Obtaining clearance for a foreign investment proposal from the Australian Competition and Consumer Commission (ACCC) normally means that it will not otherwise be opposed on competition grounds. But there is no guarantee…
Even where the ACCC has cleared a transaction on the basis that it is unlikely to have the effect of substantially lessening competition in a market in Australia, the Treasurer on the advice of the Foreign Investment Review Board (FIRB) may still take into account competition concerns in determining whether the transaction passes the “national interest” test of the foreign investment regime.
For example, the Treasurer recently blocked the proposed acquisition of GrainCorp by the world’s largest agricultural trader and processor Archer Daniels Midland (ADM) of the USA – despite the acquisition having received ACCC clearance. The transaction attracted wide-spread grower opposition due to concerns that it would impede growers’ ability to access GrainCorp’s extensive grain storage, transport and port terminal network.
The Treasurer concluded that it was not the “right time” for a foreign ownership of these key Australian assets as competition in this industry was still just emerging. The underlying concern appeared to be that a foreign owner’s commercial incentives may be less aligned with the interests of Australian growers (than an Australian owner’s) and as a result, there may be a greater risk that the infrastructure would be operated by ADM in a manner inconsistent with the growers’ interests in having non-discriminatory access to it at competitive prices.
In contrast, the ACCC concluded that there is unlikely to be any material change in the merged entity’s ability or incentive to foreclose access to its supply chain services that would give rise to a substantial lessening of competition as the transaction would only result in a transfer of ownership without providing the merged entity with any increased market power.
The ADM/GrainCorp matter highlights that the “national interest” test sets a much lower threshold for the Treasurer to oppose a transaction on competition grounds than the ACCC’s “substantial lessening of competition” test. The term “national interest” is not defined in the foreign investment legislation and the Treasurer has very wide discretion in applying the test in a particular set of circumstances.
The Government’s Foreign Investment Policy contains some guidance about its approach in assessing competition issues raised by a foreign investment proposal. The Policy states that the Government “favours diversity of ownership within Australian industries and sectors to promote healthy competition” and that it will consider whether a proposed investment:
- “may result in an investor gaining control over market pricing and production of a good or service in Australia”; and
- has an impact on “the make-up of the relevant global industry, particularly where concentration could lead to distortions to competitive market outcomes.”

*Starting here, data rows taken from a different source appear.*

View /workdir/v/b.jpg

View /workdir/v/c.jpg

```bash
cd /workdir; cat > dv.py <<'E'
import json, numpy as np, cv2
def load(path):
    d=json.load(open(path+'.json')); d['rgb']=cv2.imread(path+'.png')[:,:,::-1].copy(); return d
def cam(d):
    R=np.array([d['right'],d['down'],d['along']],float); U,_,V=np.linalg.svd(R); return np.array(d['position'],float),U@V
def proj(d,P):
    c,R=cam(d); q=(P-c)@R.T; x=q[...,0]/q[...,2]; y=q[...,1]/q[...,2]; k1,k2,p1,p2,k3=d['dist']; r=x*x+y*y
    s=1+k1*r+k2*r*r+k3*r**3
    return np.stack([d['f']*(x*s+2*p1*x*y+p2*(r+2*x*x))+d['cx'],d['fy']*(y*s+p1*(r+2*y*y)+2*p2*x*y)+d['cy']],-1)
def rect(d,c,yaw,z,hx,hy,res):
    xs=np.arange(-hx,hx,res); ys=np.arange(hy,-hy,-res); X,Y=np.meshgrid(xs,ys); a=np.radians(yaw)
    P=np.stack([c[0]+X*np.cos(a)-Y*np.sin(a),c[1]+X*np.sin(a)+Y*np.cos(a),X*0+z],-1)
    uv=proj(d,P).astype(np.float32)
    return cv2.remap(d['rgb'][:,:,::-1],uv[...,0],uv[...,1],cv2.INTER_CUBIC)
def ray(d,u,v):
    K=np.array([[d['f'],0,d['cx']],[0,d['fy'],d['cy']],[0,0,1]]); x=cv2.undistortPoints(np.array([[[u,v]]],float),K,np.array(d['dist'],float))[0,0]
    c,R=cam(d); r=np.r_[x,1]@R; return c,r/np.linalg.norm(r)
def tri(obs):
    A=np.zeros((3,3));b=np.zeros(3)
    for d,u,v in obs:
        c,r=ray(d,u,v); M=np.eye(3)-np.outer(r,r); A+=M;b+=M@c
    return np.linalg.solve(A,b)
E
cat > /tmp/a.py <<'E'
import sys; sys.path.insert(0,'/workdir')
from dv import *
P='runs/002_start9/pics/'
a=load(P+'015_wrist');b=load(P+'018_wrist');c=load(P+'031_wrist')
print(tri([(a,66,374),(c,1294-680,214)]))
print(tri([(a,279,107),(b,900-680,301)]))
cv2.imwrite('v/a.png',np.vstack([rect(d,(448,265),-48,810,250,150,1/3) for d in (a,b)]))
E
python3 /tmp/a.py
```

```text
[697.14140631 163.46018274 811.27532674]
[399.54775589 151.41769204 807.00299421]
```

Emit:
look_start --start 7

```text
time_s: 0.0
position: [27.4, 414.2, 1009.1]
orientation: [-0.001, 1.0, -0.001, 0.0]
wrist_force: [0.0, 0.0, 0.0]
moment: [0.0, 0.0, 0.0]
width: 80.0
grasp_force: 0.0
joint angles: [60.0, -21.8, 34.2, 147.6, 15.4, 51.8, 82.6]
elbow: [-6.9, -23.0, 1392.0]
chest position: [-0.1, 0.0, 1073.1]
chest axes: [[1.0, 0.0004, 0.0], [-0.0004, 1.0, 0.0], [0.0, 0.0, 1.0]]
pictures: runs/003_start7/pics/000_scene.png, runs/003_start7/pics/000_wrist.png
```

The Policy is too sketchy to allow parties to predict with any certainty whether or not the Treasurer may seek to oppose a transaction on competition grounds in any given circumstances.
Shell’s pending bid for the BG Group may be another opportunity for the Treasurer to voice his concerns about the competitive effects of a proposed transaction in the context of a foreign investment review. The bid comes at a time when there is wide-spread concern about the prices and the availability of gas in eastern Australia which resulted in a Government-initiated inquiry into the east coast gas market by the ACCC. Both, Shell and BG Group have interests in up- and downstream gas operations on the east coast of Australia.
Should the ACCC conclude that the bid is not likely to result in a substantial lessening of competition in any relevant domestic gas market, the Treasurer could – potentially – still oppose it on competition concerns in view of the broader community concerns about gas supply and pricing in eastern Australia. The regulatory processes are ongoing in Australia and it remains to be seen what the outcome will be.
Foreign investors who are contemplating an acquisition in Australia which could face wide-spread stakeholder opposition based on its competitive effects in Australia should ensure that any potential competition concerns are appropriately addressed in the submissions to and any direct engagement with the FIRB. Stakeholder briefings about the investor’s future intentions at an early stage of the process may assist to dispel any misconceived competition concerns which may exist amongst stakeholders.